Дейли тоже сначала уставился на картину, но Мун резко одернул его:
— Поговорите с господином Цвиккау. Ваш немецкий язык он, надеюсь, лучше поймет… Для вашего сведения даю короткое коммюнике о нашей предыдущей беседе. На все вопросы стереотипный ответ: «Нет, не знаю, понятия не имею!»
— Хорошо! — Дейли поменялся местами с Рихтером. — Рихтер, вы свободны! Идите в холл, к своим журналам!.. Господин Цвиккау, нас интересует ваше материальное положение.
— Неплохое, — односложно пробурчал скульптор. — Есть фирма, есть заказы, во всяком случае, куда более верный заработок, чем лепить разные фигурки.
— Отлично! В таком случае я прочту вам документ, найденный в кабинете Мэнкупа. «…Информационное агентство „Сириус“. Быстро, дешево, выгодно!..» Прочие рекламные фразы опускаю, перейдем к сути… «Скульптор Лерх Цвиккау крайне нуждался в денежных средствах. За полгода ему удалось продать только несколько скульптур американскому коллекционеру Уэлшу.
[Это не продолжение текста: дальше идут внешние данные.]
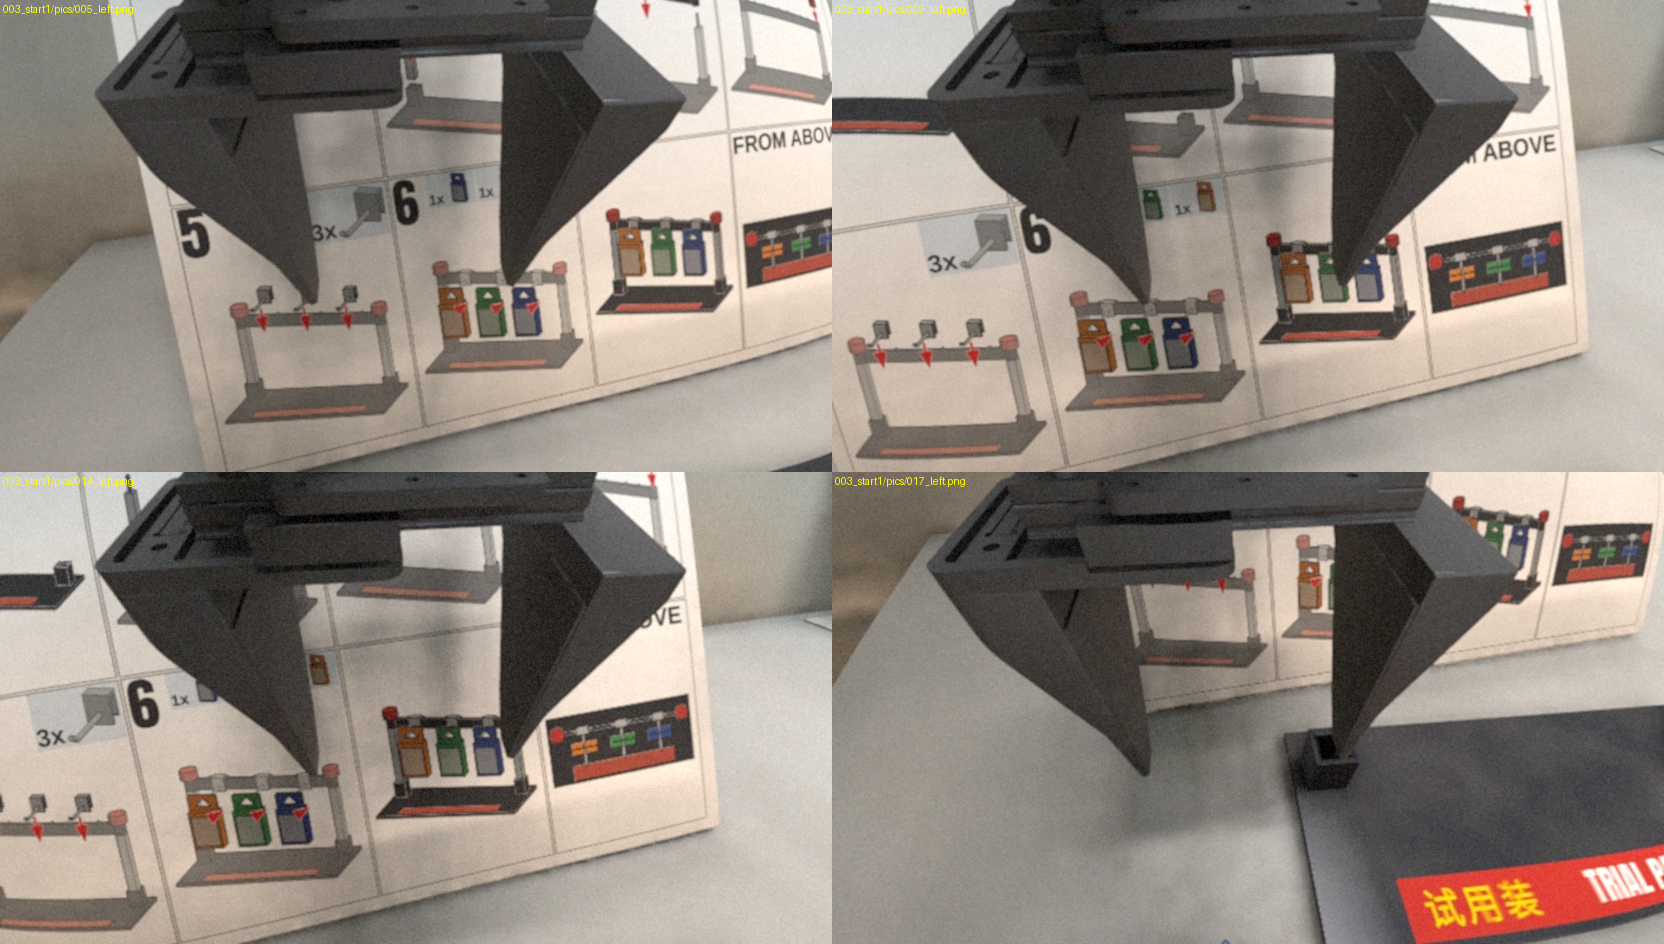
Сданные на комиссию в художественную галерею Гитценбаха скульптуры за неимением покупателей отданы ему обратно. Как уже сообщалось в информационной сводке „Магда Штрелиц“, основанное ими предприятие по изготовлению надгробных памятников нуждается в капитале для приобретения дорогостоящего материала. Лерху Цвиккау удалось получить безавансовый заказ от Т.Боденштерн, жены комиссара полиции Рольфа Боденштерна, на памятник ее отцу — штандартенфюреру СС Отто Вернеру. Успешные переговоры ведутся также с вашей невесткой И.Кессельдорф, урожденной фон Винцельбах, пожелавшей увековечить память своего покойного мужа, гаулейтера Хорста Кессельдорфа, и с родственниками фрегат-капитана Викериза Серенса, командира подводной лодки, награжденного в свое время лично Гитлером железным рыцарским крестом с мечом и бриллиантами. Финансовое положение Лерха Цвиккау настолько нестабильно, что помещение и обстановку небольшой фирменной конторы (адрес: Ан-дер-Фербиндунгсбан. 42) удалось получить только в кредит, под ожидаемое, как он заверил, в ближайшем будущем наследство».